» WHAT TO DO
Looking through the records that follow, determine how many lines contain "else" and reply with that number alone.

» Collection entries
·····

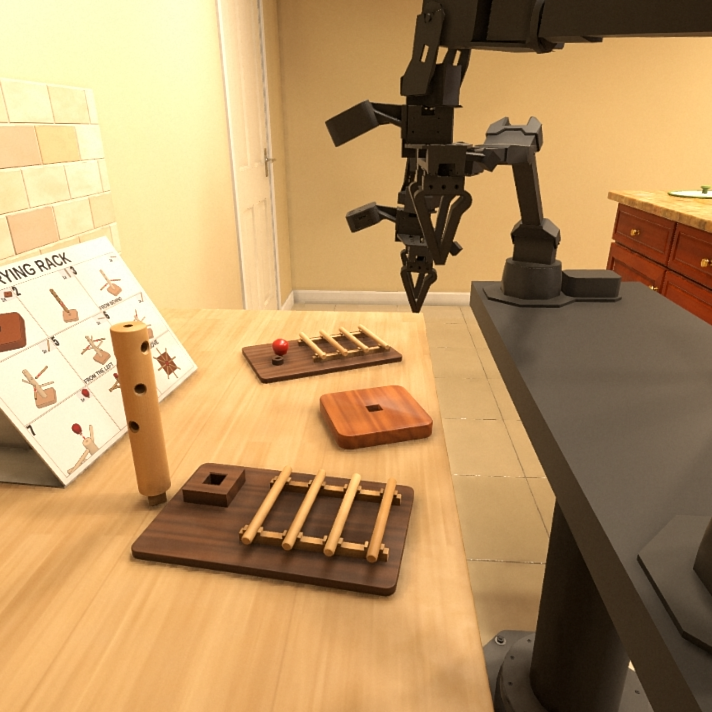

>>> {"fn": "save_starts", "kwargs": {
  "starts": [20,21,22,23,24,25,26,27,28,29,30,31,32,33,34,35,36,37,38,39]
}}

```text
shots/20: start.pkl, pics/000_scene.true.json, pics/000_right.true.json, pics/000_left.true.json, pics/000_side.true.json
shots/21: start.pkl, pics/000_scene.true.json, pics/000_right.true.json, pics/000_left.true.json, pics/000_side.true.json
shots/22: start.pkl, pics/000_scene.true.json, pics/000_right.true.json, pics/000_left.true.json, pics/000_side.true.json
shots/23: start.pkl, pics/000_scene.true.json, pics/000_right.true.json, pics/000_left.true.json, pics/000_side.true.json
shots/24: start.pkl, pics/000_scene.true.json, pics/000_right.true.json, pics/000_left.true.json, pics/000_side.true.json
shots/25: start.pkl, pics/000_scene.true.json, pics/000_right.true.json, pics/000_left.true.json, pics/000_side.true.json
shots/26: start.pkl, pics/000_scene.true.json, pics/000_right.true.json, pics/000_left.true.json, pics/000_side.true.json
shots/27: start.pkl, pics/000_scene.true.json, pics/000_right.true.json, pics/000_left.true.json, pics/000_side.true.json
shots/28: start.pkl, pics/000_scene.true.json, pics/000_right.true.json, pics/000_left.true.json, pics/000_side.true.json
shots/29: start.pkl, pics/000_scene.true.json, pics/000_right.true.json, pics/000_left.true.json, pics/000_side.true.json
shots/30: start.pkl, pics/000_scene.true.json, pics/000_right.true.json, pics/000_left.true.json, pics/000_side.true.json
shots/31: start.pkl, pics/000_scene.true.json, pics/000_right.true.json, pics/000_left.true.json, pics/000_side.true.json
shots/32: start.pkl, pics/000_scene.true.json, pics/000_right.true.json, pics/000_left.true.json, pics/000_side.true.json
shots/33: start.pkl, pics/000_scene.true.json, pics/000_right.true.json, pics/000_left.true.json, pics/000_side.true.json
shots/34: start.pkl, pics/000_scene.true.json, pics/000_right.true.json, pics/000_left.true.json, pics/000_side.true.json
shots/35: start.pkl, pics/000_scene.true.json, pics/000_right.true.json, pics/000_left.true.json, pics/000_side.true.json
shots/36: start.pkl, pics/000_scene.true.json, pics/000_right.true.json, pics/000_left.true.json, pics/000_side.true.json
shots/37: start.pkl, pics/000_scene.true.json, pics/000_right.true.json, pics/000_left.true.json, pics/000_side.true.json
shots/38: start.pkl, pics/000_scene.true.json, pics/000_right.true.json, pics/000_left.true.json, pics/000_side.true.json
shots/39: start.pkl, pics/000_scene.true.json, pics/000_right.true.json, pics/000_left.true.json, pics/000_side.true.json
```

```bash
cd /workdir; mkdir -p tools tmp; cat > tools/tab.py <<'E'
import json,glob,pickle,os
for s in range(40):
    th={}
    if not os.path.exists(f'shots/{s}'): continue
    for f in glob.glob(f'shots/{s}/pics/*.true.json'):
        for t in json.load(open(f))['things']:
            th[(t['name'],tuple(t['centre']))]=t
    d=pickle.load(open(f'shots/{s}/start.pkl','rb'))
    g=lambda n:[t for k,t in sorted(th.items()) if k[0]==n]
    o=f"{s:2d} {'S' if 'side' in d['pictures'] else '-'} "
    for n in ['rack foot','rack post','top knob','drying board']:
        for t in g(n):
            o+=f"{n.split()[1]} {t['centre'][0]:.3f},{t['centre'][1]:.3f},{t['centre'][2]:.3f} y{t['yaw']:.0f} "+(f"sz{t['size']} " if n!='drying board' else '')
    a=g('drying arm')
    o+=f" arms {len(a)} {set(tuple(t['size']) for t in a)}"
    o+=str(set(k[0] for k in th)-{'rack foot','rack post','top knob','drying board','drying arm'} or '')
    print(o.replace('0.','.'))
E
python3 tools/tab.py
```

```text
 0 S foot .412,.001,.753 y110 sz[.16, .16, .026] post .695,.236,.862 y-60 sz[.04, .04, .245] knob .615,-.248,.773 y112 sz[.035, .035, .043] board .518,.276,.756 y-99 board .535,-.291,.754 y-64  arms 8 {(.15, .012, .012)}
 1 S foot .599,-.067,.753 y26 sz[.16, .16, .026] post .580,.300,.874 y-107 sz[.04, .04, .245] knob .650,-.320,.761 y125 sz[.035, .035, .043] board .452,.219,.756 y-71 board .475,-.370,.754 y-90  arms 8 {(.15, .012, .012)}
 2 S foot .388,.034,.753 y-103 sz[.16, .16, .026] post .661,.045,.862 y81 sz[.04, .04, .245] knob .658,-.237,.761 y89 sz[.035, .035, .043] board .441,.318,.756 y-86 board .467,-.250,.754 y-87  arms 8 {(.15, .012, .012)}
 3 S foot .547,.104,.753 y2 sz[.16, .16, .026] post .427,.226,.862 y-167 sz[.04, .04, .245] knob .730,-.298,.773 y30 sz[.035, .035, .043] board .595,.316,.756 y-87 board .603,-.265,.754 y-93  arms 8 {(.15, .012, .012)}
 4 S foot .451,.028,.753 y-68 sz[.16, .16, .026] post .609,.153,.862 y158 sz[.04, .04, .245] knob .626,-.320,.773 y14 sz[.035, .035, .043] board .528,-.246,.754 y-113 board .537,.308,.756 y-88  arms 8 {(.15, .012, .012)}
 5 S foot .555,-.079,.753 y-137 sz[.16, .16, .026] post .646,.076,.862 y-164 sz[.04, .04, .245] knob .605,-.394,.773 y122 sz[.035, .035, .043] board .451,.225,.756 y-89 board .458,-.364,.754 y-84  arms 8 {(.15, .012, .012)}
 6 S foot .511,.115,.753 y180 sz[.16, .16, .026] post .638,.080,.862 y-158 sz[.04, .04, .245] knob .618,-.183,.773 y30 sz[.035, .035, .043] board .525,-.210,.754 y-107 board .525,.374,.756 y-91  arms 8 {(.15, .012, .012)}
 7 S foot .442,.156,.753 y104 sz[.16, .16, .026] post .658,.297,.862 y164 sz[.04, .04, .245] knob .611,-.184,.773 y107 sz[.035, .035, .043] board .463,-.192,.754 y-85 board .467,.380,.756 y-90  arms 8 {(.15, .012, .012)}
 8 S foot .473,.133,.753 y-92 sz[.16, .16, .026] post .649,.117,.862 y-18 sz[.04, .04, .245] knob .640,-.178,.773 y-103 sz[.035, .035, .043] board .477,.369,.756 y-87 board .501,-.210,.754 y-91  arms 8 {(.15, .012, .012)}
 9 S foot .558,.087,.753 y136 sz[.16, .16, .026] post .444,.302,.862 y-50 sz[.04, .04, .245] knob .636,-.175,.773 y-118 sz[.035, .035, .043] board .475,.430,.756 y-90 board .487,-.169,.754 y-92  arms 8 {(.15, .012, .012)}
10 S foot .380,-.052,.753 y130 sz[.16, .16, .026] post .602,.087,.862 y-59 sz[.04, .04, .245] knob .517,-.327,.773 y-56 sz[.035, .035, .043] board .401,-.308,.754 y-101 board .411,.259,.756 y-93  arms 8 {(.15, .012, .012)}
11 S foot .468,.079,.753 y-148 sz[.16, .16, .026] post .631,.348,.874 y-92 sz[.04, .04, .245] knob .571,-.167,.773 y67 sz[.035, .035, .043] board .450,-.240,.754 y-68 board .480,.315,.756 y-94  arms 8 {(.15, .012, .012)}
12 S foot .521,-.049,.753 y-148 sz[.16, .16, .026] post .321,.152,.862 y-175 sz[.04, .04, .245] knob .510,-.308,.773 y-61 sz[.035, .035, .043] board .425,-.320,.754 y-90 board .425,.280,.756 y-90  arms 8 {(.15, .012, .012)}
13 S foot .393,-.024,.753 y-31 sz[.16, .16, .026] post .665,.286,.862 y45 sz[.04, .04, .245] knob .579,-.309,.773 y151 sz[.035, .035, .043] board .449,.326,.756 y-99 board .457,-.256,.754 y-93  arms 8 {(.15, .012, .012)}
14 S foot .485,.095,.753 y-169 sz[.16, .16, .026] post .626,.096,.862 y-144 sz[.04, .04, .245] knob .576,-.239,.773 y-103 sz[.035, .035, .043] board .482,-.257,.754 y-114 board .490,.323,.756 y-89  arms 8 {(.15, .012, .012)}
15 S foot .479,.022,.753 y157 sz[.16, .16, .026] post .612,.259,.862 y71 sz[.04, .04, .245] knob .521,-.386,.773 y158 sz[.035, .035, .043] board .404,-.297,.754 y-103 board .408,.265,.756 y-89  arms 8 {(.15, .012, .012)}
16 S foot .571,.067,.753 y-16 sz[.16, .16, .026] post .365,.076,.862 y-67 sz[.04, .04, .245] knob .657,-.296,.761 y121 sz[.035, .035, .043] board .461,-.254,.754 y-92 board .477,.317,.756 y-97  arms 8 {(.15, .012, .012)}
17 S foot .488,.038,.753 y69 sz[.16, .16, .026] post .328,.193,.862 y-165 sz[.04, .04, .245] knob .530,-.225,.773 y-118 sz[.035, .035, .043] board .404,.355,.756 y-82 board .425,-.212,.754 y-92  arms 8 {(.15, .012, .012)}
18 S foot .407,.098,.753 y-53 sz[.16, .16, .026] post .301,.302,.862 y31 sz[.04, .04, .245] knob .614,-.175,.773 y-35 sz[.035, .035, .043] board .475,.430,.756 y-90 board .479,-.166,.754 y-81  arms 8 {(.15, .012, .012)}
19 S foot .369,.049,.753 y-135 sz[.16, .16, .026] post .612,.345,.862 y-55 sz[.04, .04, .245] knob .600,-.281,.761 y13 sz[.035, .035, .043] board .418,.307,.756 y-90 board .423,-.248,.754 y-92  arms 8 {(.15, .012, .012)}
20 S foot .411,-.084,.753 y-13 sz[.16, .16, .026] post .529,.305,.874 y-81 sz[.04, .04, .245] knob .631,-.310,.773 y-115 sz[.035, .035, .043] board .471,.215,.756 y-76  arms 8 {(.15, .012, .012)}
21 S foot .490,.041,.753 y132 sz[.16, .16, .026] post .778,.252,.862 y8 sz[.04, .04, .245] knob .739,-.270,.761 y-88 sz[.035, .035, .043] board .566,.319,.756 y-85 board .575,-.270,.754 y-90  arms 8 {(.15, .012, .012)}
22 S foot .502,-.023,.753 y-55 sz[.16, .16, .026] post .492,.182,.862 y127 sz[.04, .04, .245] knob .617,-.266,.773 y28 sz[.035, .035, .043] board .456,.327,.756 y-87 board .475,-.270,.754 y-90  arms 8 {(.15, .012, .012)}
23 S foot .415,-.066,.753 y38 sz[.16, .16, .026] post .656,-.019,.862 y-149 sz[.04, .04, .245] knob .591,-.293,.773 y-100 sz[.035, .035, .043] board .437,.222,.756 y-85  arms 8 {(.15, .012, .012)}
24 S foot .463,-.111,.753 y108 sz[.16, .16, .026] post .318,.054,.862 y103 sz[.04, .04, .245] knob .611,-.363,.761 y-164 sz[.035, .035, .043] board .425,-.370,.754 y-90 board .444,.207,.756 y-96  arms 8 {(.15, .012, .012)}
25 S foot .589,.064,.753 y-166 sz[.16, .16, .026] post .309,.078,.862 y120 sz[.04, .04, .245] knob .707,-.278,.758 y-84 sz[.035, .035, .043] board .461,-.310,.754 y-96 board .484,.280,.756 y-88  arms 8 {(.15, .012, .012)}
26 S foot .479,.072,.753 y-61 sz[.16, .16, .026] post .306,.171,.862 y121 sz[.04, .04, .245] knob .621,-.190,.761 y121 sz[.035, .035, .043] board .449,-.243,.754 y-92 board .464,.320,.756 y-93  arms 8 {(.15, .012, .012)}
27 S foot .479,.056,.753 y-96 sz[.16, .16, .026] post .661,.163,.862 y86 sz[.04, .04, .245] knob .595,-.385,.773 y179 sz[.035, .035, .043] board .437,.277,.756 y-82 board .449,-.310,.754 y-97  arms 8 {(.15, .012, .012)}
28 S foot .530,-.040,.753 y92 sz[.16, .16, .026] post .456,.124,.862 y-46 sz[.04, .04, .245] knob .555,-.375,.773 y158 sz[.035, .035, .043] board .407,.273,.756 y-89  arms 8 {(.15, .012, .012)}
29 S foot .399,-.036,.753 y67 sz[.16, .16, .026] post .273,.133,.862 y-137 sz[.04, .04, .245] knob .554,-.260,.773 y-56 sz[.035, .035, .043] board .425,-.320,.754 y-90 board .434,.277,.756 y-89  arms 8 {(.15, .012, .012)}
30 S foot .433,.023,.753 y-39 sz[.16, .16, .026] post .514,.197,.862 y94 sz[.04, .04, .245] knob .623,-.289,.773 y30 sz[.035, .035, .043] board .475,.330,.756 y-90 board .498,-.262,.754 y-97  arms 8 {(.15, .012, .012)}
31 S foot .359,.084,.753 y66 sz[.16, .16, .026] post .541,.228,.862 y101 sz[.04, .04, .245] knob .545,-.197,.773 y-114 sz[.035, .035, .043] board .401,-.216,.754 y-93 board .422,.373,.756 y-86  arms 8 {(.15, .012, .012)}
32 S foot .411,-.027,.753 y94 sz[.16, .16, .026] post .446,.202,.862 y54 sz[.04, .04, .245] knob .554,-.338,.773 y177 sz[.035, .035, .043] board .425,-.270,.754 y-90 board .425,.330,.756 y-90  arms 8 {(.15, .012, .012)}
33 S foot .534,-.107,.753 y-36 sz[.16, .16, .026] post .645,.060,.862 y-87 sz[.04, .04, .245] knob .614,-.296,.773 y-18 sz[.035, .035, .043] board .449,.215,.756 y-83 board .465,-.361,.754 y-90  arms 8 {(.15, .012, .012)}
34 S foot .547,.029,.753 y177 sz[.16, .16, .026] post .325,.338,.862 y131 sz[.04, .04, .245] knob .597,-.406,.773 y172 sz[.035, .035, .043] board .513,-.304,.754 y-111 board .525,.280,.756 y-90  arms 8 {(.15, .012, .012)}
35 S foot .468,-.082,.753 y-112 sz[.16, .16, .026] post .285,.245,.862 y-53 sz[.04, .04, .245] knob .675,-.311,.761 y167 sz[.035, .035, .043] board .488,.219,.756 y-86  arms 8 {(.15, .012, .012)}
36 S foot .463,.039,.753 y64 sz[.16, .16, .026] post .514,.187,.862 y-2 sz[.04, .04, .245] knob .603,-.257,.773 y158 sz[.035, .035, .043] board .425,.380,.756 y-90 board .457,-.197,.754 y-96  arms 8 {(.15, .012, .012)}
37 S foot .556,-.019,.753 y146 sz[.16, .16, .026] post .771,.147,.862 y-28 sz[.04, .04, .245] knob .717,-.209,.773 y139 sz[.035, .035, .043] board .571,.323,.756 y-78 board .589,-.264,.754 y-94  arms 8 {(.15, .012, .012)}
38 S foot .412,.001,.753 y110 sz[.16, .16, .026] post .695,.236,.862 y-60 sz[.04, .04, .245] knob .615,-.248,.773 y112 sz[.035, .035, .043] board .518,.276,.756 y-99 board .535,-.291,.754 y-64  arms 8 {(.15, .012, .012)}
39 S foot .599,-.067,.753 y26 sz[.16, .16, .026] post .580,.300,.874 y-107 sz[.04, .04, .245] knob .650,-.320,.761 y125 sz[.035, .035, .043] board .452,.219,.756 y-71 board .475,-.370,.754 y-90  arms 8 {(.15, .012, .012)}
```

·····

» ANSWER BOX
2